Abstract
Infective endocarditis (IE) caused by bacteria within Haemophilus (excluding Haemophilus influenzae), Aggregatibacter, Cardiobacterium, Eikenella and Kingella (HACEK) is rare. This study aimed to describe clinical features of IE caused by HACEK genera in comparison with IE due to other pathogens. Cases of IE due to HACEK were identified through the Swedish Registry of Infective Endocarditis (SRIE). Clinical characteristics of IE cases caused by HACEK were compared with cases of IE due to other pathogens reported to the same registry. Ninety-six patients with IE caused by HACEK were identified, and this corresponds to 1.8% of all IE cases. Eighty-three cases were definite endocarditis, and the mortality rate was 2%. The median age was 63 years, which was lower compared to patients with IE caused by other pathogens (66, 70 and 73 years respectively, p ≤ 0.01). Patients with IE caused by Haemophilus were younger compared to patients with IE due to Aggregatibacter (47 vs 67 years, p ≤ 0.001). Patients with IE due to HACEK exhibited longer duration from onset of symptoms to hospitalization and had more prosthetic valve endocarditis compared to patients with IE due to Staphylococcus aureus (10 vs 2 days, p ≤ 0.001, and 35 vs 14%, p ≤ 0.001). This is, to date, the largest study on IE due to HACEK. Aggregatibacter was the most common cause of IE within the group. The condition has a subacute onset and often strikes in patients with prosthetic valves, and the mortality rate is relatively low.

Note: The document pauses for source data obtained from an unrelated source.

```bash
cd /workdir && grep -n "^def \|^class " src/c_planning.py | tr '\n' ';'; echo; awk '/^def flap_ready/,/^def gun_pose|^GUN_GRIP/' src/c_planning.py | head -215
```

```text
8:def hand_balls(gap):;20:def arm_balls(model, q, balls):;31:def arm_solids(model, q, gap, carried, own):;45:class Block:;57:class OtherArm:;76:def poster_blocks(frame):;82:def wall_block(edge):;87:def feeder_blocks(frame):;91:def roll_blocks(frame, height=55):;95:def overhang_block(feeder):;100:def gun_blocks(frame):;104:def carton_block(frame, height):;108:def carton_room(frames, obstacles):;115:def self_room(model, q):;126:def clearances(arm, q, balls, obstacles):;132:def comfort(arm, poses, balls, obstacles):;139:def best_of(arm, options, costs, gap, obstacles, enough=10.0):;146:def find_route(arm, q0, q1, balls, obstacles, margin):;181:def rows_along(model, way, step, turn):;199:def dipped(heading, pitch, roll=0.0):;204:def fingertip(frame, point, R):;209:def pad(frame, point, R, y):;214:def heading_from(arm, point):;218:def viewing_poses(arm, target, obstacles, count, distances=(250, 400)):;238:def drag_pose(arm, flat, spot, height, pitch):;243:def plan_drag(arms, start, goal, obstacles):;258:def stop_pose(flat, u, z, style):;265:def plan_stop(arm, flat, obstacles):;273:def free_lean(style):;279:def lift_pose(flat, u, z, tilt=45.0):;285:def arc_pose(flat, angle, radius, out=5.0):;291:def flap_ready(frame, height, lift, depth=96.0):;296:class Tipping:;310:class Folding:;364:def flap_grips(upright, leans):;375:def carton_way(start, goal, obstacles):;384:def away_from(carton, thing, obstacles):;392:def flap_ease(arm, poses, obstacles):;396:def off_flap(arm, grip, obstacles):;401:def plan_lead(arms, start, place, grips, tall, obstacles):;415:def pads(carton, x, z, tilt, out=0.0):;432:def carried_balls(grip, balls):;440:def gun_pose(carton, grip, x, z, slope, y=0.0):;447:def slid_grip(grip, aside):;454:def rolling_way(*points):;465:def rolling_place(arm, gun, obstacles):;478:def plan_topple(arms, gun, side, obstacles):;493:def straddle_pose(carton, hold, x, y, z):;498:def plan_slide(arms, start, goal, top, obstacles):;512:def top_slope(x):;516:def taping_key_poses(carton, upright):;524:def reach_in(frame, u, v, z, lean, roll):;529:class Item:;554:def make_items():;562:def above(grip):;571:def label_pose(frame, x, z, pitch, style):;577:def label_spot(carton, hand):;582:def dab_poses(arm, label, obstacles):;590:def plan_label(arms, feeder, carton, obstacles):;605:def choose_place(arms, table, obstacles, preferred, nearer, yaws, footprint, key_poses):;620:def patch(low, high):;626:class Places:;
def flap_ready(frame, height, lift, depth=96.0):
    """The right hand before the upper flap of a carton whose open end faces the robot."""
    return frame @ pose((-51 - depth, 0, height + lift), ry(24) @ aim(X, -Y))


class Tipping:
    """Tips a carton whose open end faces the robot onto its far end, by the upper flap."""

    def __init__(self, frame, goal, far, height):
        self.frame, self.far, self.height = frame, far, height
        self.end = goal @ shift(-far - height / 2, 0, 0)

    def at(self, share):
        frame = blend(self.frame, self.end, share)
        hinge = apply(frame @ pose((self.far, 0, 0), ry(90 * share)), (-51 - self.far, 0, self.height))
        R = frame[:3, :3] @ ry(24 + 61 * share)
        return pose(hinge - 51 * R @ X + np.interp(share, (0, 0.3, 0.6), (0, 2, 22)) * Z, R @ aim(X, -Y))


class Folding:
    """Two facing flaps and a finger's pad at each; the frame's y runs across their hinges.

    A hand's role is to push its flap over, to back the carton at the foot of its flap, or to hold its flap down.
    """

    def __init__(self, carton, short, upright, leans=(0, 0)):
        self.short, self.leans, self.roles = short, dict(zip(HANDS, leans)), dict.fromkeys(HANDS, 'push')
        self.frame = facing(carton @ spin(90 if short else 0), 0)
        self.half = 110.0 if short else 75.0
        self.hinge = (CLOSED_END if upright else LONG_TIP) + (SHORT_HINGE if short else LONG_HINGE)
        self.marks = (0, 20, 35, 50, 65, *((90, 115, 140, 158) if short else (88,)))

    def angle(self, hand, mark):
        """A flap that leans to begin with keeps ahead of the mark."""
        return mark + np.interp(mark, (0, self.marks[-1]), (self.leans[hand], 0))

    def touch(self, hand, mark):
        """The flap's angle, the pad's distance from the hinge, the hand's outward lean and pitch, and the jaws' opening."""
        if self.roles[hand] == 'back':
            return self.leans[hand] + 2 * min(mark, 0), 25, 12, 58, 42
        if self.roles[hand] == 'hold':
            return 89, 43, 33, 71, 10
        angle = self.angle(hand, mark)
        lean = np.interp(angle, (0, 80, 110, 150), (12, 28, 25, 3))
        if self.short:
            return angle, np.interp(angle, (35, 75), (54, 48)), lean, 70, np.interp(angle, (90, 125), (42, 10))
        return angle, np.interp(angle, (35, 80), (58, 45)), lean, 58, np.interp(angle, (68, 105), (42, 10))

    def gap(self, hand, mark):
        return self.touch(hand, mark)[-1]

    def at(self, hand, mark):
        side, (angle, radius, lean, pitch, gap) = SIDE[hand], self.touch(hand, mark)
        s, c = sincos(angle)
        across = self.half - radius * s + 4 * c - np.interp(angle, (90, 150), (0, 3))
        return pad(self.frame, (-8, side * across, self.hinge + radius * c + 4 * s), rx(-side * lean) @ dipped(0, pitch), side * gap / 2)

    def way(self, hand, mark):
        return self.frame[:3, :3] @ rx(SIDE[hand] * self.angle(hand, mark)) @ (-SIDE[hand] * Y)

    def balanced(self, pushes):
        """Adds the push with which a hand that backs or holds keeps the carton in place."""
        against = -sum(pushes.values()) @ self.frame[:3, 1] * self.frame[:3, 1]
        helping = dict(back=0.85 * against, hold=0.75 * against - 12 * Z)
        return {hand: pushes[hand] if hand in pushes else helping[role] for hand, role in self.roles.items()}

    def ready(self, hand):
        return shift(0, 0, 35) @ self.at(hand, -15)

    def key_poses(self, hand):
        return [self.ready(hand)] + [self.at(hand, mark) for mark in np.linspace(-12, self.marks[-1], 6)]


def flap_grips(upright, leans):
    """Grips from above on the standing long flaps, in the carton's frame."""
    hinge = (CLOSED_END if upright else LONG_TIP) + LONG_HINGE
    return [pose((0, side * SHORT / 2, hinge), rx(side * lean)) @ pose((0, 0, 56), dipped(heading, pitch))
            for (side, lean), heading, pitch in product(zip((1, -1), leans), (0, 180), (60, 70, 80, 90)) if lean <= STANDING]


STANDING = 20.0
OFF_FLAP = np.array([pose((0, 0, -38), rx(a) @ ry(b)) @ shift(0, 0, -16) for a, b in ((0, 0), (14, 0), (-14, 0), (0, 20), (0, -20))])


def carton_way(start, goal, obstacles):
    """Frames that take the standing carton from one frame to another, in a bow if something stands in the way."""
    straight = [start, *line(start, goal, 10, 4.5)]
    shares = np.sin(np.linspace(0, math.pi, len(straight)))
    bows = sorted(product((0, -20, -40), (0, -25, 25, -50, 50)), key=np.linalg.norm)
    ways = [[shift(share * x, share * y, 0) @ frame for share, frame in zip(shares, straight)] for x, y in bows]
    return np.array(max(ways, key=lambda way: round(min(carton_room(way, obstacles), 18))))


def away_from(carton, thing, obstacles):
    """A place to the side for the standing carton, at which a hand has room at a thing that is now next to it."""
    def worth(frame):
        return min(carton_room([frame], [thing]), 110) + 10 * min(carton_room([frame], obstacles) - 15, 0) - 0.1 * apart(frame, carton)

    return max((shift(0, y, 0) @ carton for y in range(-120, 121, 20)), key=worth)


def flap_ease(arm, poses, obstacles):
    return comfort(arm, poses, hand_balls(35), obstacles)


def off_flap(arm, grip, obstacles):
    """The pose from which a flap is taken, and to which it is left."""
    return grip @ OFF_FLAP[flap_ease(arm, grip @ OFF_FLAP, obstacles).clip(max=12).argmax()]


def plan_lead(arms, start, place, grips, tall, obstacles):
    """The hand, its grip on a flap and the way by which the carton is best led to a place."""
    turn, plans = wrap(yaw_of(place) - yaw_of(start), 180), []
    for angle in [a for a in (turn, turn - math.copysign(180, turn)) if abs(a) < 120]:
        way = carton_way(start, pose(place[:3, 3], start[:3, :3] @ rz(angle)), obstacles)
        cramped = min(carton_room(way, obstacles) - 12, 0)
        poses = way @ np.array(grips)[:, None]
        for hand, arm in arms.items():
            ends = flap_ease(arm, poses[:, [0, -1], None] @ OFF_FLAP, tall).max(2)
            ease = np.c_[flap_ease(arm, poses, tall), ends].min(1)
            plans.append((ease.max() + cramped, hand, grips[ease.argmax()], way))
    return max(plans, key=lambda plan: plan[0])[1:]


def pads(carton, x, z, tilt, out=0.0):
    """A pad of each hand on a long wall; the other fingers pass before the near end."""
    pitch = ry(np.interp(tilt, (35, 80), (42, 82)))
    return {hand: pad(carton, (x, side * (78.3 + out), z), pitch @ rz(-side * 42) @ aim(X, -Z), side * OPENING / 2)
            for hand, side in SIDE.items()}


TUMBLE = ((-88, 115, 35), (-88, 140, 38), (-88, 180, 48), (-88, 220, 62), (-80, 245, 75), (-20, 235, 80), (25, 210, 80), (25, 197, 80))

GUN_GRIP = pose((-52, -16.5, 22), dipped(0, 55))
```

Keywords: HACEK, Infective endocarditis, Antibiotic therapy, Pathogen
Background
The group referred to as HACEK consists of Gram-negative bacteria belonging to the genera of Haemophilus (excluding Haemophilus influenzae), Aggregatibacter, Cardiobacterium, Eikenella and Kingella. These bacteria are gram-negative commensals of mainly the oral cavity that on rare occasions cause infective endocarditis (IE) [1, 2]. IE is an infection to the heart valves and is an important differential diagnosis in patients presenting with unspecific systemic symptoms and signs of inflammation. IE mainly affects valves with previous pathology and can lead to heart failure and septic embolization. Despite HACEK group bacteria being well-known aetiology of IE and even mentioned in the diagnostic Duke criteria [3], knowledge of HACEK-related IE emanates mainly from smaller case series. The HACEK group of bacteria constitutes only 1–3% of all IE cases [2], but growth of HACEK bacteria in blood cultures implies a 40% probability of an IE diagnosis [4]. The most extensive study of IE due to HACEK is a multinational collaboration of centres (ICE) reporting cases of IE to a registry [5]. In that study, 77 cases of IE due to HACEK were reported, constituting 1.3% of all IE cases. Cases of IE caused by HACEK were compared to those caused by all other pathogens, and it was demonstrated that patients with IE due to HACEK were younger, had a higher risk of embolic stroke and had a lower risk of heart failure compared to patients with non-HACEK-related IE. The most commonly encountered bacterial species were Haemophilus (40%), Aggregatibacter (34%), Cardiobacterium (14%), Eikenella (5%) and Kingella (5%). Forty percent of patients had a surgical intervention, and mortality was 11% which was significantly lower than in the control group [5]. In an older study, 45 cases of IE due to HACEK were reported in patients with a mean age of 48 years of whom 71% were male and 60% had a predisposing heart disease. A comparison group was however lacking in that study [6]. The causative organisms belonged mainly to the Haemophilus, Aggregatibacter and Cardiobacterium species and only two patients died from the infection [6]. In a relatively recent publication, 16 cases of IE due to HACEK, reported to a Spanish registry, were compared to cases of streptococcal IE reported to the same registry. The groups had many similarities, but the prognosis was significantly more favourable for cases of IE caused by HACEK [7].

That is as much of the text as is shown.